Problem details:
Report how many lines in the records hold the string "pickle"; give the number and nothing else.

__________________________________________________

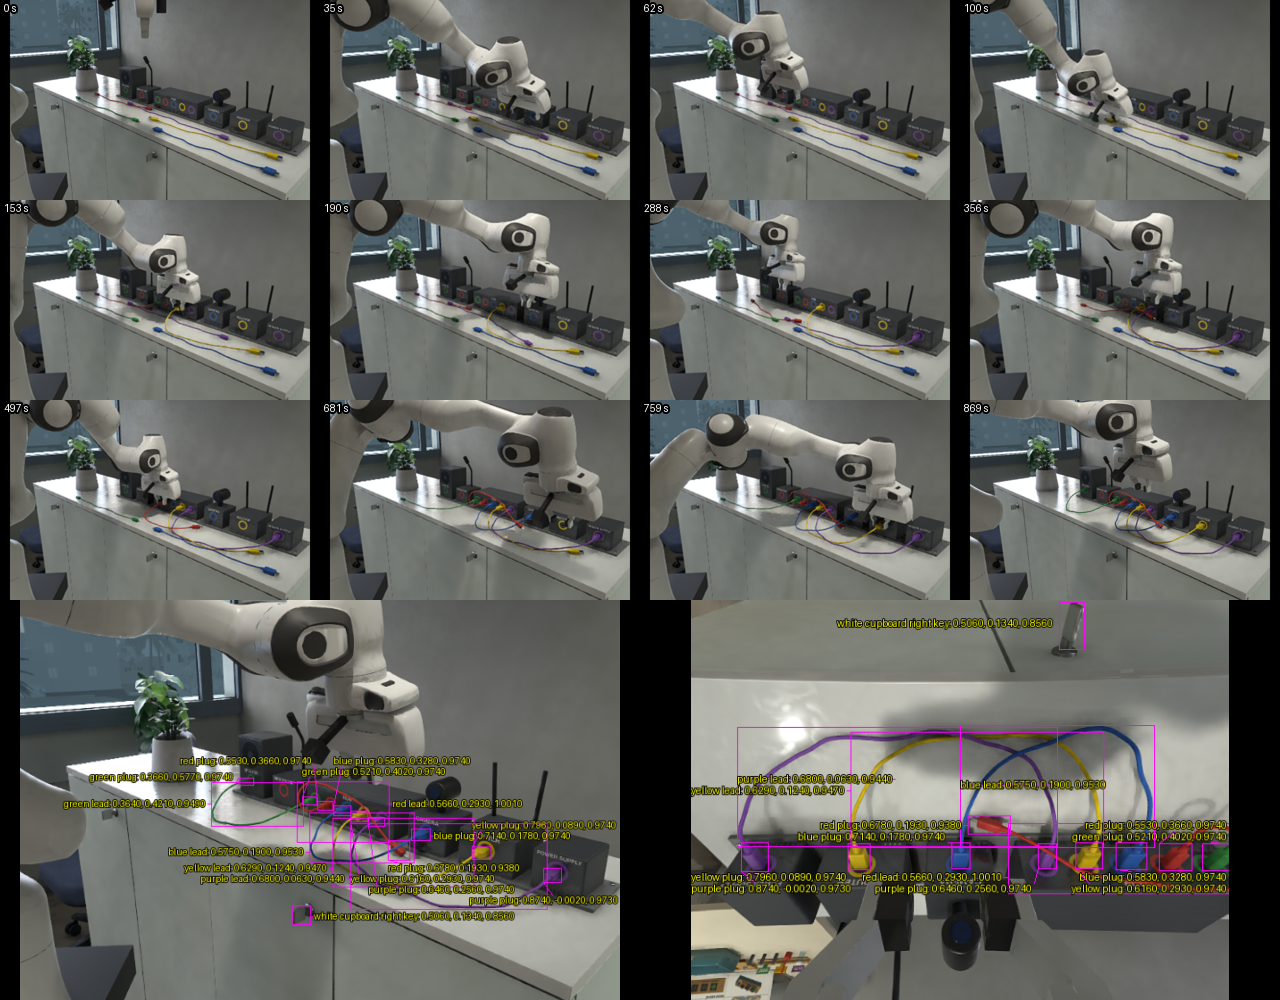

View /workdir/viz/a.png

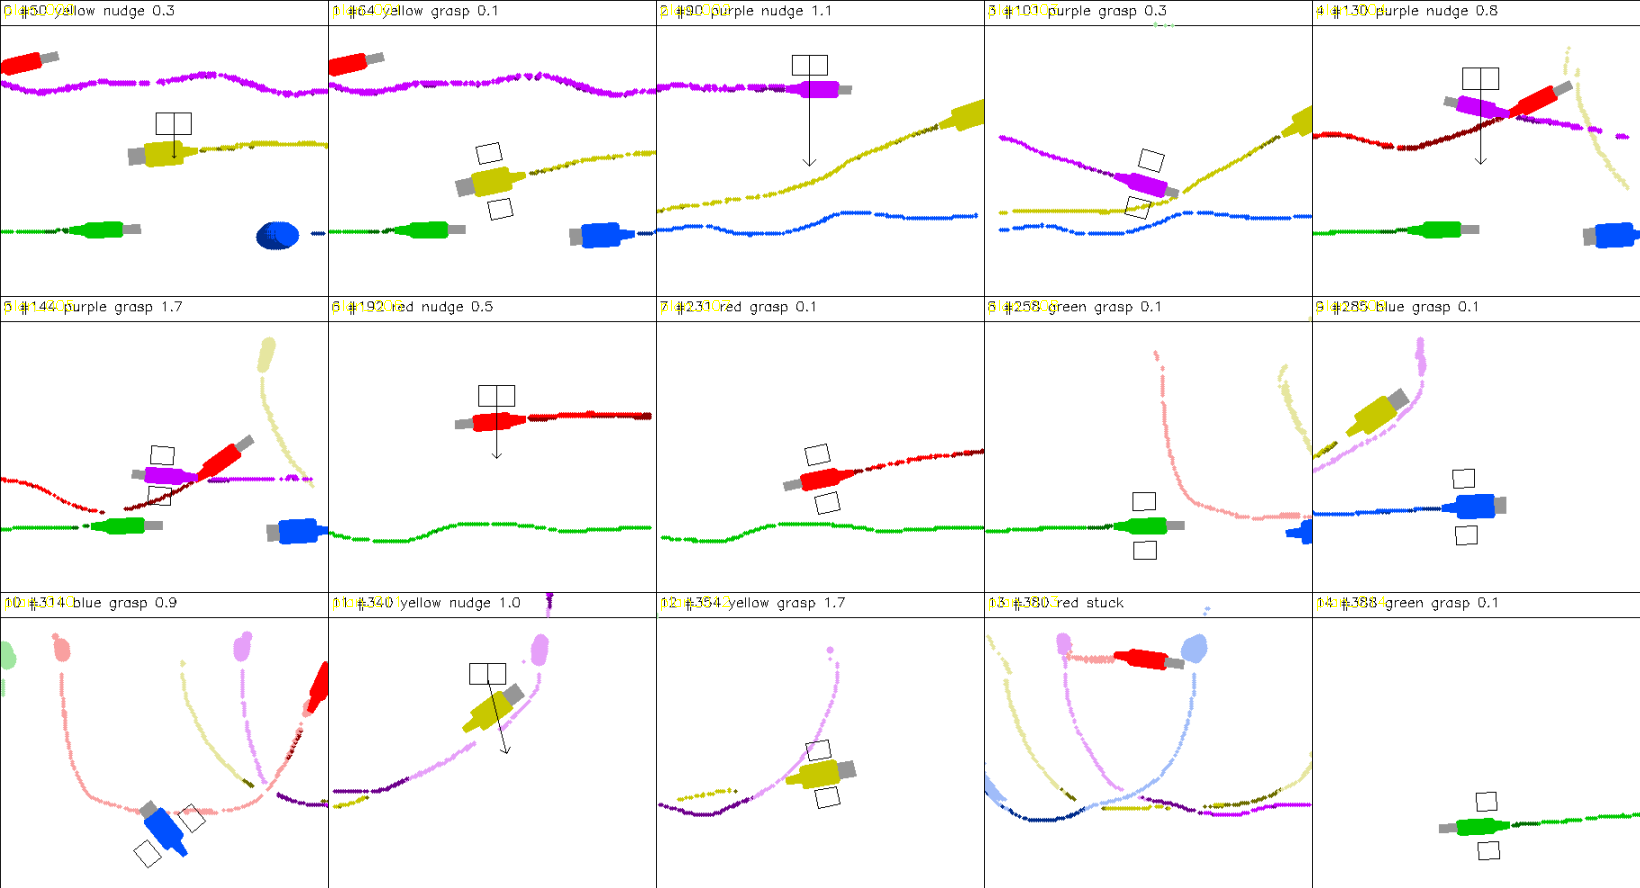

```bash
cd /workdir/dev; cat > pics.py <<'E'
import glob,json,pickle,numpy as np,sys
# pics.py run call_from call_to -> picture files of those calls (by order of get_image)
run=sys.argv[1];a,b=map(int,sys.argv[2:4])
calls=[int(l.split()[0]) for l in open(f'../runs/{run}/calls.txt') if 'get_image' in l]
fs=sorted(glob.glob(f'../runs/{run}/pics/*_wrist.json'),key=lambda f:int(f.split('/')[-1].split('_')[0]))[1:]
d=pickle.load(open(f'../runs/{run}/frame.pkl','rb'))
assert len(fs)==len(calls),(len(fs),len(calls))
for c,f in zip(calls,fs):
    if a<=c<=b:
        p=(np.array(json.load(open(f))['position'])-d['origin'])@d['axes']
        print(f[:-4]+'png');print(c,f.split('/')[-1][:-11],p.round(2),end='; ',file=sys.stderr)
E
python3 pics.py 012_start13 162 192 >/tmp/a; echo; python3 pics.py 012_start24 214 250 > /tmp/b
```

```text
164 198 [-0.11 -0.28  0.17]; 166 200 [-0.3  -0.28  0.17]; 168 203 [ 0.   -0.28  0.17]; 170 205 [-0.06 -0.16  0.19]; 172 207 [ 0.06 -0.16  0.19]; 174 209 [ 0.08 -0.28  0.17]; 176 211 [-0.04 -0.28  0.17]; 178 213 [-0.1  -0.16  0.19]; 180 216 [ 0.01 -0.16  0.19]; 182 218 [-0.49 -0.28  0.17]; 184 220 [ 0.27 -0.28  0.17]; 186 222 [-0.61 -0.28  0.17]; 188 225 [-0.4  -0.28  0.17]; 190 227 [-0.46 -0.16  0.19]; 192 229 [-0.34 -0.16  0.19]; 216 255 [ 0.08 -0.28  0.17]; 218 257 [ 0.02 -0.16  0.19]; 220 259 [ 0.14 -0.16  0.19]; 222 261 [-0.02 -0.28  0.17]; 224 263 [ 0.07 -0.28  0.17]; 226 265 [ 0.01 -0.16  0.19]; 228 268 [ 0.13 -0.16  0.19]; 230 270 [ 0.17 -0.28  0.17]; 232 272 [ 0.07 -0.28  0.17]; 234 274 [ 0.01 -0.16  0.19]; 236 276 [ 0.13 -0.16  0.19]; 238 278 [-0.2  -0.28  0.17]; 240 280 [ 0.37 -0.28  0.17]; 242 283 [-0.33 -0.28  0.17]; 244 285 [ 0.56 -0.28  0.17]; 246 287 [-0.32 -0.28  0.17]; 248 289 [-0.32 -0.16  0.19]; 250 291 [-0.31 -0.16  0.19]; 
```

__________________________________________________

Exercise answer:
2